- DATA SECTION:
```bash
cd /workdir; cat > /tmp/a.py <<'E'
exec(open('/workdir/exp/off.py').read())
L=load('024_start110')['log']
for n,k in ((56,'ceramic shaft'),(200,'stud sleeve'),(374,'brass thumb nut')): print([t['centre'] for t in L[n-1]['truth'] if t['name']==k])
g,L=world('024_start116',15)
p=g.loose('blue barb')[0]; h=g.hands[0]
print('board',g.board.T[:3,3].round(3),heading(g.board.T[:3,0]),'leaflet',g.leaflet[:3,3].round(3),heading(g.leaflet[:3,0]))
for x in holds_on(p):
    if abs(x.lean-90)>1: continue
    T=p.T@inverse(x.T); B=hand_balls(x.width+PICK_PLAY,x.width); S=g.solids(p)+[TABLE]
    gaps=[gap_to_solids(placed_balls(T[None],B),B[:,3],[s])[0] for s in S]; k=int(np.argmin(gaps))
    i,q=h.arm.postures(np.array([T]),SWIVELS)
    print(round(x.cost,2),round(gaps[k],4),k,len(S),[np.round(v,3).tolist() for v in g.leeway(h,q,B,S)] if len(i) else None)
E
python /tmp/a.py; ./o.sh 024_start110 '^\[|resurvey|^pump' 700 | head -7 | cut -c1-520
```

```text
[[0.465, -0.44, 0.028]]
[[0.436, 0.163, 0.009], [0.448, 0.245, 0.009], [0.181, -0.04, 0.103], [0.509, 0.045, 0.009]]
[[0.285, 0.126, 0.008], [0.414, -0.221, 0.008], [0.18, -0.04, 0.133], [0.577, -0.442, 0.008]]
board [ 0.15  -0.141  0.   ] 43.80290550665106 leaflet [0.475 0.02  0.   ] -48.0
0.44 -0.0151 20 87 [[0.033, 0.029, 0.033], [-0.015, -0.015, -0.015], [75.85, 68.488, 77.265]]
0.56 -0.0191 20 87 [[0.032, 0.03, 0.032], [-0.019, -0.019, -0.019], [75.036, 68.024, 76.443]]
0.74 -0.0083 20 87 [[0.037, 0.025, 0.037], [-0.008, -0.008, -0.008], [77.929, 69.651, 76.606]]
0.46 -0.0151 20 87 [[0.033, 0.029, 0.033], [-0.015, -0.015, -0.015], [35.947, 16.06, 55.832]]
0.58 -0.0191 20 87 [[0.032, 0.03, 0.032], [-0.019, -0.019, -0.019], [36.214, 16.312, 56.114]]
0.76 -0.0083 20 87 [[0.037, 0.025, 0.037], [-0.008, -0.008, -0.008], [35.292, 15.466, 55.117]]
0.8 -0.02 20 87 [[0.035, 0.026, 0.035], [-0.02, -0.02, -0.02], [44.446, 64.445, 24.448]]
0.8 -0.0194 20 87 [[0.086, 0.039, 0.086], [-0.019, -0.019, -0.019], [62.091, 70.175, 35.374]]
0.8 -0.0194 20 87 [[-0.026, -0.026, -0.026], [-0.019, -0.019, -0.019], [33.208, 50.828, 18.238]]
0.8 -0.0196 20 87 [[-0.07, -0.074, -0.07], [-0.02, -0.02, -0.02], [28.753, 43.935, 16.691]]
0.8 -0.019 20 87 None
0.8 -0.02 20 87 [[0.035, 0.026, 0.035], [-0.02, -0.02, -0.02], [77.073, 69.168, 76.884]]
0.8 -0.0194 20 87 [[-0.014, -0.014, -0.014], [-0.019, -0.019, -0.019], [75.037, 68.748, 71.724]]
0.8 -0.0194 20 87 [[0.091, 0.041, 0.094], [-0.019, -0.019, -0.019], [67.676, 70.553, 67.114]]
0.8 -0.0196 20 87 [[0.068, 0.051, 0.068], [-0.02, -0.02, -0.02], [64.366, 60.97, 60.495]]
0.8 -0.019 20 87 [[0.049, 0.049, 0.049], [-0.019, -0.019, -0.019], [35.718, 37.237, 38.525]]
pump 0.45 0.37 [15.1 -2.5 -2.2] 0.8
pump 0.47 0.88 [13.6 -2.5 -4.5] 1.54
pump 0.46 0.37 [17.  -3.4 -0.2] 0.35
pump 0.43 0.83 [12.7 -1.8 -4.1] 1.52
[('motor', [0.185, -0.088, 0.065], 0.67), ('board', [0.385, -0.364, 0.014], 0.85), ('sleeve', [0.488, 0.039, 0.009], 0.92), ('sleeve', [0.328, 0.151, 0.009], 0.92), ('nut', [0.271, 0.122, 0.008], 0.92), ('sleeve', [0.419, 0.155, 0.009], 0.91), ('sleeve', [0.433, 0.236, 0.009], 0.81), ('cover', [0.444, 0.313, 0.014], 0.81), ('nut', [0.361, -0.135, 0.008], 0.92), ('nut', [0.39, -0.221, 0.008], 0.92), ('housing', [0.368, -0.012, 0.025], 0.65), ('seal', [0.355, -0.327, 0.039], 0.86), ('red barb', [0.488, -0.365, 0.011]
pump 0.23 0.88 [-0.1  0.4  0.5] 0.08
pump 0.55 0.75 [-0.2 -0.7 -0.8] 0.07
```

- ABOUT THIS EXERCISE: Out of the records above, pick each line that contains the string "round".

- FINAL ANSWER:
print('board',g.board.T[:3,3].round(3),heading(g.board.T[:3,0]),'leaflet',g.leaflet[:3,3].round(3),heading(g.leaflet[:3,0]))
    print(round(x.cost,2),round(gaps[k],4),k,len(S),[np.round(v,3).tolist() for v in g.leeway(h,q,B,S)] if len(i) else None)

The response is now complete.